Throughout the Natural Area Reserve System, fences are being built to help control the wild pigs and other feral ungulates that can destroy native habitats. Six miles of fence were put up last year on the Big Island, including 2.5 miles in the Manuka NAR, 1.5 miles in Pu’u Maka’ala, and a one-mile fence enclosing 10 acres at the Pu’u O Umi NAR . Right now on O’ahu, a thousand-foot-long fence is going in at the bog at Ka’ala NAR , and the environmental assessment for a fence at the Pahole NAR has recently been completed.

While this is all good news to those concerned with the protection of the state’s most pristine natural areas, someone out there is evidently not so thrilled. At the Pu’u O Umi NAR in Kohala, someone has breached the fence by making about 140 individual cuts in the wire mesh.
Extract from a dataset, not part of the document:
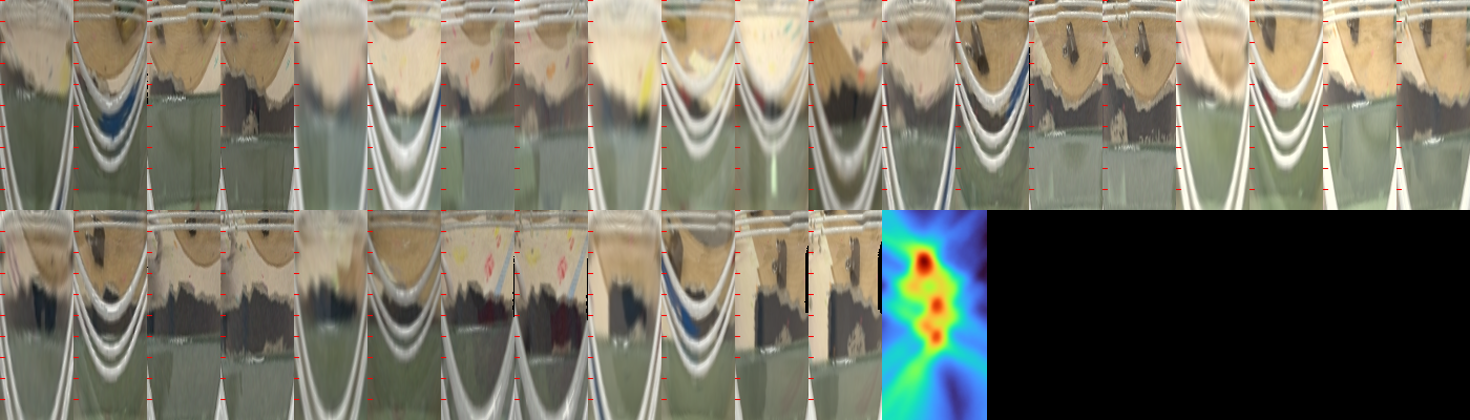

At the NARS commission’s January meeting, NARS manager Randy Kennedy didn’t believe the hunting groups were responsible, since they were in support of the fence. It was just “a malicious act,” he said.

In the early 1990s, hunters, outraged at being fenced out of some of their favorite areas, pressured and eventually forced the DLNR to tear down the fence protecting the bog at Pu’u O Umu. In 1995, vandals damaged a plant exclosure fence at the Laupahoehoe NAR, also on the Big Island.